Common mistakes to avoid
- Changing multiple parameters at once, which hides the true cause of output movement.
- Mixing units (percent vs decimal, monthly vs yearly, gross vs net) across scenarios.
- Comparing with another tool without aligning defaults, constants, and rounding rules.
- Using rounded display values as exact downstream inputs without re-checking precision.
Interpretation and worked example
Run a baseline scenario and keep that result visible. Next, modify one assumption to reflect your realistic alternative and compare direction plus size of change. If the direction matches your domain expectation and the size is plausible, your setup is usually coherent. If not, check hidden defaults, boundary conditions, and interpretation notes before deciding which scenario to adopt.
See also
FAQ
What is the difference between ΔCt and ΔΔCt?
ΔCt is the within-sample difference between target and reference. ΔΔCt is the difference relative to a calibrator.
What is the assumption for 2^-ΔΔCt?
It generally assumes the target and reference amplification efficiencies are equal or similar. Use Pfaffl correction if they differ.
Should I use fold or log2FC?
log2FC is symmetric and easier for statistics and plots. Fold is more intuitive.
How are multiple reference genes handled?
When Ct_ref1, Ct_ref2, etc. are provided, reference Ct values are aggregated before calculating ΔCt.
When should I use Pfaffl efficiency correction?
Consider Pfaffl correction when target and reference efficiencies differ substantially.
Does the share URL include data?
Only settings are saved; data are not included.
How to use ΔCt / ΔΔCt calculator (relative expression) effectively
What this calculator does
This page is for estimating outcomes by changing inputs in one controlled workflow. The model keeps your focus on variables, not output shape. Start with stable assumptions, then test sensitivity by changing one key input at a time to observe directional impact.

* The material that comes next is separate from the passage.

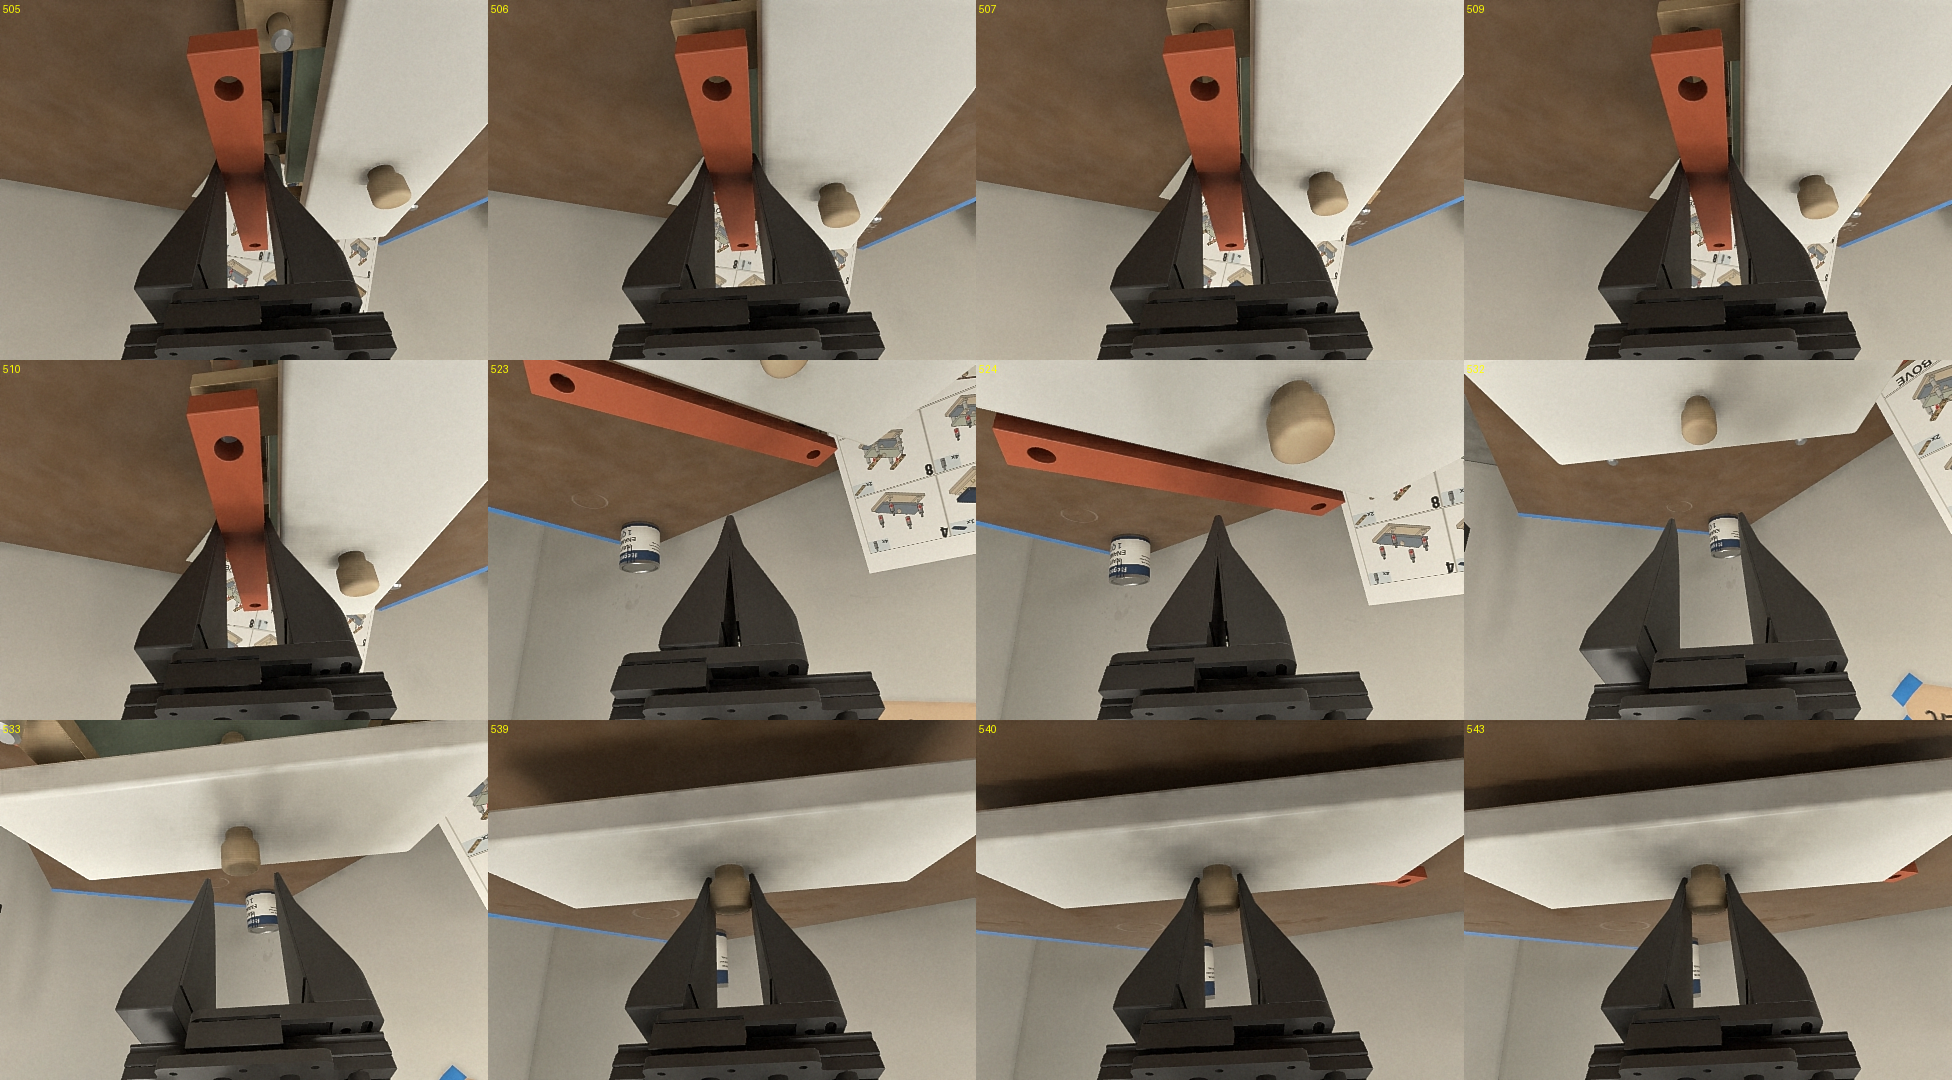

Input meaning and unit policy
Each input has an expected unit and a typical range. For reliable interpretation, check whether you are using the same unit system, period, and base assumptions across all runs. Unit mismatch is the most common source of unexpected drift in numeric results.
Use-case sequence
A practical sequence is: first run with defaults, then create a baseline log, then run one alternative scenario, and finally compare only the changed output metric. This sequence reduces cognitive load and prevents false pattern recognition in early experiments.
Common mistakes to avoid
Avoid changing too many variables at once, mixing incompatible data sources, and interpreting a one-time output without checking robustness. A single contradictory input can flip conclusions, so keep each experiment minimal and document assumptions as part of your note.
Interpretation guidance
Review both magnitude and direction. Direction tells you whether a strategy moves outcomes in the desired direction, while magnitude helps you judge practicality. If both agree, you can proceed; if not, rebuild the baseline and verify constraints before deciding.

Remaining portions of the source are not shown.